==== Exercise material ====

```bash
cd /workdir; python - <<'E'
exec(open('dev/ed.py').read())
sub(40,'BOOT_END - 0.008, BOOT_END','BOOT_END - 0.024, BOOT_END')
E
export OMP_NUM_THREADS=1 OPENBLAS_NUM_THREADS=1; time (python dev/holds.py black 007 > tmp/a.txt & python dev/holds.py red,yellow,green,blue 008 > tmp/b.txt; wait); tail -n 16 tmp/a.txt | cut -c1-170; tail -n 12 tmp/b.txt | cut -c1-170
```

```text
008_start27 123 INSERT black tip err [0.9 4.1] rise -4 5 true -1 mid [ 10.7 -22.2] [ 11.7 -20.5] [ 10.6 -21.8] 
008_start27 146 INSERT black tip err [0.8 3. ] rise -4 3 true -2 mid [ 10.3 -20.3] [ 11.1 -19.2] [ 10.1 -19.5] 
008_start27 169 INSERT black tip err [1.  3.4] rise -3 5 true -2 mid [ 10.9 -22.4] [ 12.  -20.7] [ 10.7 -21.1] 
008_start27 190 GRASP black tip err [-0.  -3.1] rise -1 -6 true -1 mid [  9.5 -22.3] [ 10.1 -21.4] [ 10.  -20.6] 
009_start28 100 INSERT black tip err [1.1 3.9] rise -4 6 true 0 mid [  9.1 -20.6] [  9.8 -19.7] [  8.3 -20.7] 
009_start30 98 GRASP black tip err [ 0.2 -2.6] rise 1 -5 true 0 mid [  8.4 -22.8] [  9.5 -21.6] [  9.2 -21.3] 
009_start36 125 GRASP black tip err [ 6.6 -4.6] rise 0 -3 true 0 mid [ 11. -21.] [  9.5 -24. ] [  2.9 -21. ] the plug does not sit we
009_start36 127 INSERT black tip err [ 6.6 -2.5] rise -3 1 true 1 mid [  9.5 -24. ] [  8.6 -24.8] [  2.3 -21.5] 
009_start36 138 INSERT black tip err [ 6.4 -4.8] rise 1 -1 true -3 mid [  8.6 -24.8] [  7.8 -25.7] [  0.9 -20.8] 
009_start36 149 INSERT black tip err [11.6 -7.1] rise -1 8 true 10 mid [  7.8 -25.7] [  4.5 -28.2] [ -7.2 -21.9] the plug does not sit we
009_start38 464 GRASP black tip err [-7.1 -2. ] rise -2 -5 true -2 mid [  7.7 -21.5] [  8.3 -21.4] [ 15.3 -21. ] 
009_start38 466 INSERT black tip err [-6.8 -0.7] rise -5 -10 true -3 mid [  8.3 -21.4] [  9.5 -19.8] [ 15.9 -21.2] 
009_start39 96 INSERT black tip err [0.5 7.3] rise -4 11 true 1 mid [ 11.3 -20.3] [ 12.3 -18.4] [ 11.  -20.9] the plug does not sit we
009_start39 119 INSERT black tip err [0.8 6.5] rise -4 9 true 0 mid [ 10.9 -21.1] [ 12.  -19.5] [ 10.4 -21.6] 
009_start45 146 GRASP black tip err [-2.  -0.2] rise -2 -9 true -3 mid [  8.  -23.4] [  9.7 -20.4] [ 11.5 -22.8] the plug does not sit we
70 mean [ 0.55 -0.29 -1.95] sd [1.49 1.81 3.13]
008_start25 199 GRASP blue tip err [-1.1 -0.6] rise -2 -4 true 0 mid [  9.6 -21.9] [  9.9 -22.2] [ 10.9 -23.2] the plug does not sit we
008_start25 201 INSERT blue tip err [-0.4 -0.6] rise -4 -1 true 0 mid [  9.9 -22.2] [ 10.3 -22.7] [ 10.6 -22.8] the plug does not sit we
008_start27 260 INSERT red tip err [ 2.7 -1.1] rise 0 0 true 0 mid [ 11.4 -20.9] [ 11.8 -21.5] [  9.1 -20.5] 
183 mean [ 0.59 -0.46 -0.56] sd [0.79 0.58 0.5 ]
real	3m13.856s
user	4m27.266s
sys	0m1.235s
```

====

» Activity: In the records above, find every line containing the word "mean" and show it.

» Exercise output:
70 mean [ 0.55 -0.29 -1.95] sd [1.49 1.81 3.13]
183 mean [ 0.59 -0.46 -0.56] sd [0.79 0.58 0.5 ]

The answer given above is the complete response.